Eu descobri que Ballarat (uma ex-cidade fornecedora, fundada para “explorar os garimpeiros” ao seguirem para as colinas) voltou às suas raízes. Seu único morador em tempo integral era Rock Novak, o zelador da cidade de propriedade privada, que aluga vaga para trailers (US$ 3 por noite) para aqueles que trabalham na próxima Mina Briggs.

Pouco resta de Ballarat além dos escombros de sua cadeia e necrotério, e de Novak. Um fã de cerveja de lata, teorias de conspiração e pinups dos anos 50, Novak disse que os mineiros atualmente trabalham 24 horas por dia na mina, que reabriu em 2009, à procura de ouro, cujo preço está em alta. Se o governo não os impedir, é claro. “É mais fácil vencer a burocracia na China comunista do que aqui”, disse Novak. Como eu disse, ele vive sozinho.

Eu atravessei os Panamints e segui para o ponto mais baixo nos Estados Unidos, nos arredores de Badwater, que é mais uma descrição do que uma cidade. A 86 metros abaixo do nível do mar, Badwater é o local mais visitado no Vale da Morte, e naquele dia o lago de água salgada refletia as montanhas ao redor em sua imobilidade.

  • Ann Summa/The New York Times

    A 86 metros abaixo do nível do mar, Badwater é o local mais visitado no Vale da Morte. Nessa área está esse lago de água salgada da foto

Ao leste fica outra curiosidade: a Amargosa Opera House, em Death Valley Junction, aberta em 1968 por Marta Becket, uma artista e atriz de 87 anos que se apresenta ali desde então. Parte dos prédios da propriedade são assustadoramente decrépitos, enquanto a casa de ópera em si foi adoravelmente restaurada por Becket, com murais elaborados, assentos antigos e bastidores repletos de figurinos.

Mas na noite em que estive lá, o drama era mais espiritual. Uma equipe de caça-fantasmas estava conduzindo um passeio de seis horas pelo hotel, que dizem ser assombrado. Várias dezenas de participantes ávidos se inscreveram, pagando US$ 125 cada.

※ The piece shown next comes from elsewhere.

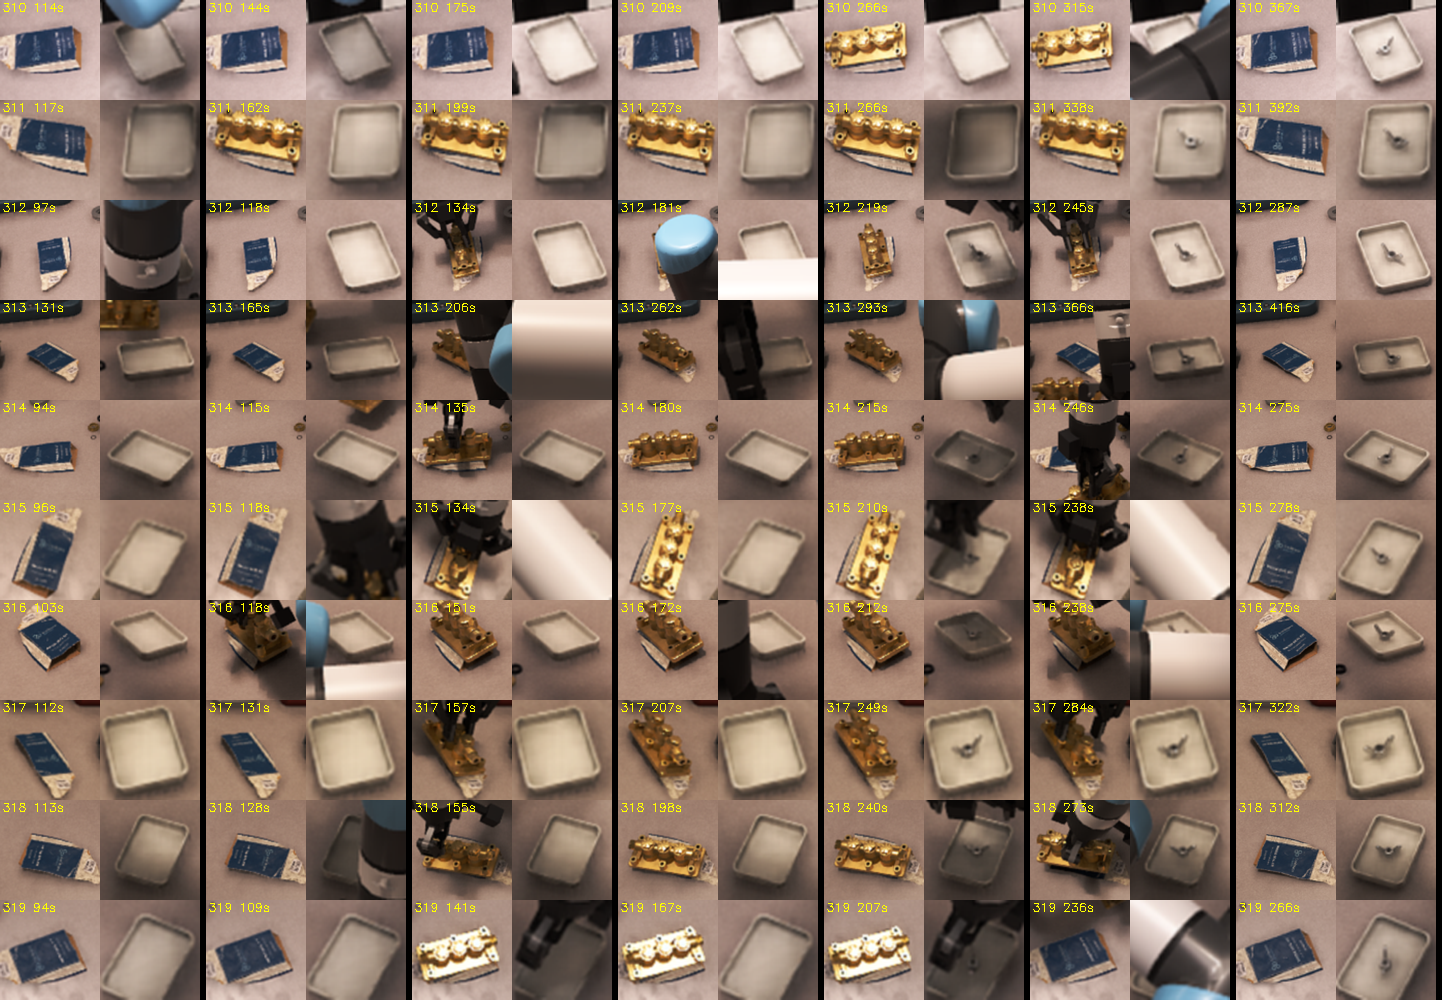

E lá estava eu em pé no quarto da camareira com um grupo de crédulos, pedindo para que pessoas do além se comunicassem conosco. “Você se importaria em dizer seu nome?” perguntou Peaches Veatch, uma investigadora paranormal. “Você vivia aqui?”. Eu não ouvi nada, apesar de ter sentido um calafrio na nuca. Uma janela rangeu no quarto da camareira, é claro, e estava assustadoramente frio. Mas mesmo assim...

Meu grupo prosseguiu vagando pela noite, à procura de vestígios daqueles que passaram por ali antes: buscadores, excêntricos e sonhadores que foram atraídos pelo mistério e majestade do Vale da Morte. E, ao que parece, ainda são.

Se você for

O Serviço Nacional de Parques (www.nps.gov/deva; 760-786-3200) é a melhor fonte de informações a respeito de visitas ao Vale da Morte, incluindo boletim meteorológico, que pode ser assustador em ambos os extremos do termômetro, dependendo da época do ano.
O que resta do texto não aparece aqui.